Say "Pesto-Changeo" & you too can make Pesto!
“Abracadabra!” “Alakazam!” No, honey, you don’t need a magic trick to make pesto! Put down your magic wand and save your witch hat for next month. Go look outside!
Is your basil trying to go to seed? Grab those leaves and let’s make some pesto! Seriously though, grab them sooner rather than later because when herbs or vegetables go to seed, they turn bitter. Why you ask? Oh, it is this cool thing that the plant is trying to pass on its genetics, by turning bitter. This adaption keeps animals in the wild from eating them. Thus, their genetics are passed on. Enough about biology—back to Genovese Basil, which is the type that is best suited for pesto!

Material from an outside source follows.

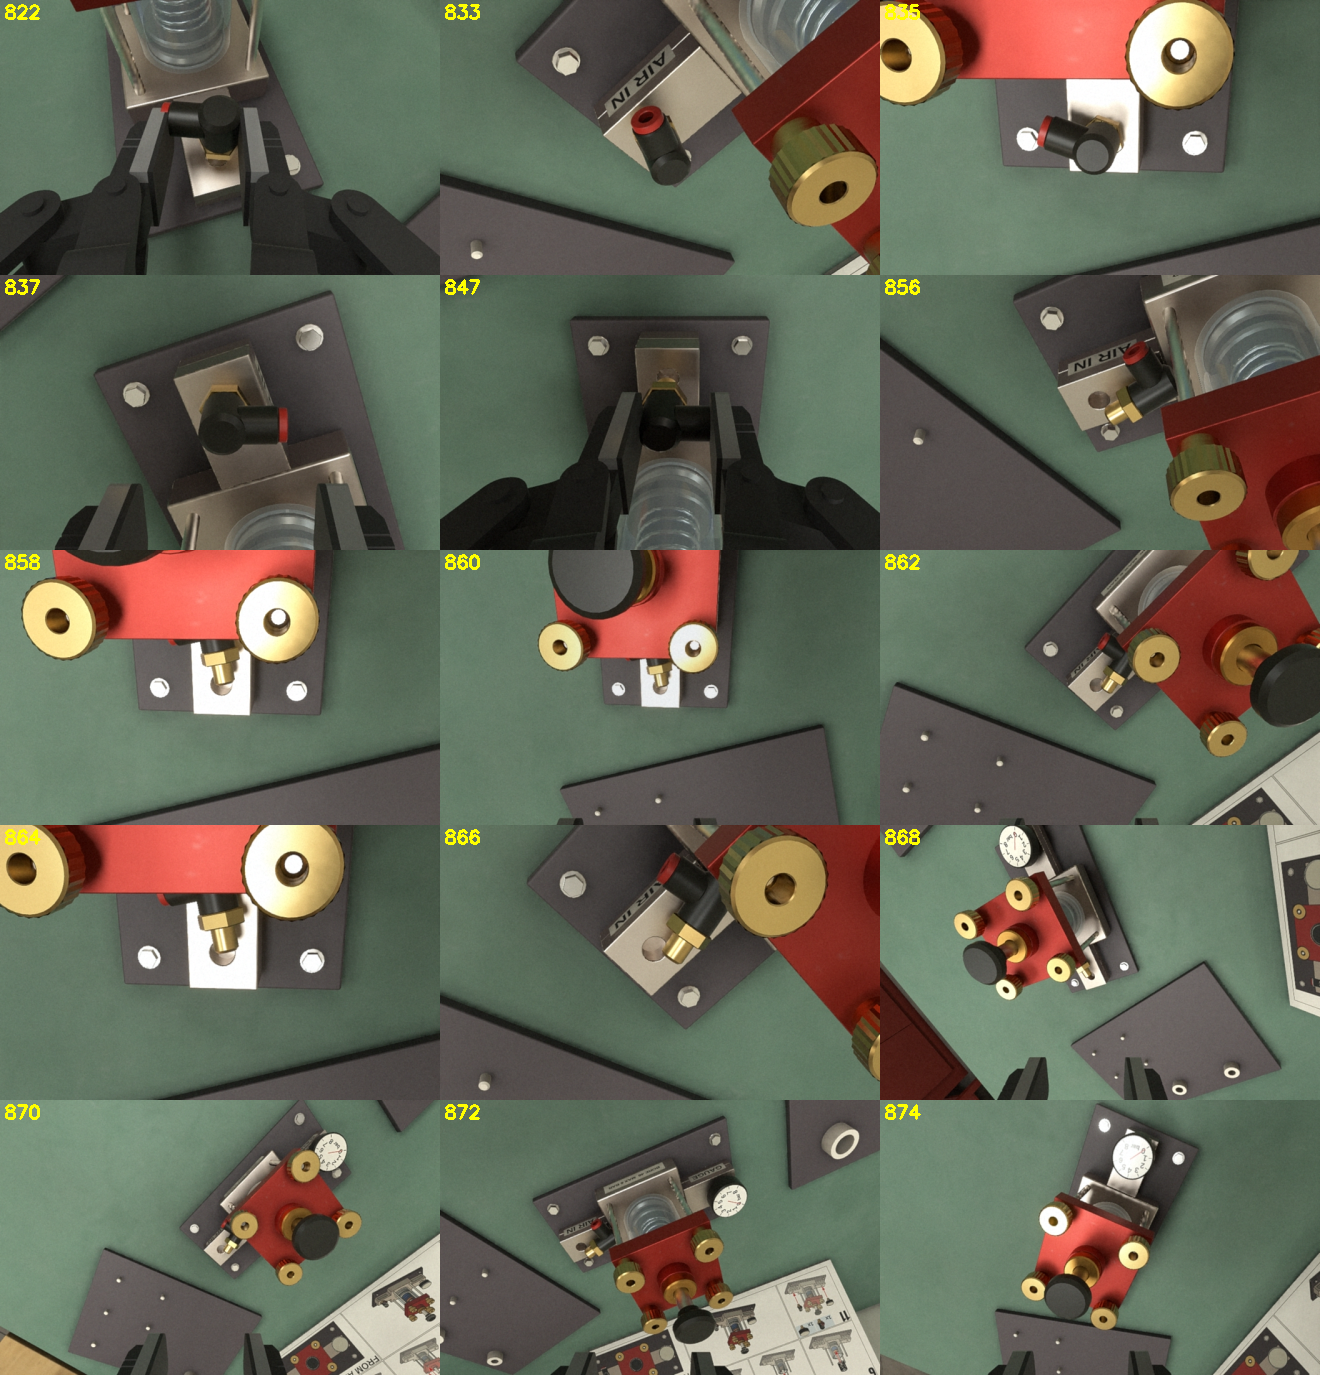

Okay, wait, one more biology lesson, or it could be considered horticultural. Either way, do you know how many types of basil there are? 21!! I had no idea either! Each has its own distinct flavor profile, so many of the variations cannot be used interchangeably. For pesto making, it’s Genovese Basil, which looks very similar to Sweet Basil-- probably the variation you are most familiar with. My basil grows like a weed in the summer so that means by late summer, it is starting to go to seed. Lucky for me I make a giant batch of pesto to enjoy well into fall. I divide the batch into a few vacuum-sealed bags and freeze them for quick and easy meals! I snuck a few extra greens into this recipe. Spinach for some extra vitamins and minerals and arugula to help give a lovely, peppery bite to the pesto. I love this pesto recipe so much and hope you will too!
Ingredients:
3 cups basil leaves
1 cup spinach
1/2 cup arugula
3 large garlic cloves
2 cups shredded parmesan
1/2 teaspoon kosher salt
2 tablespoons lemon juice
1/4 cup olive oil
1 pound of cooked and drained pasta
Reserve 1/2 cup of pasta water before you drain the pasta
Method:
In a food processor, add in all of the ingredients, except the olive oil, and pulse until paste-like.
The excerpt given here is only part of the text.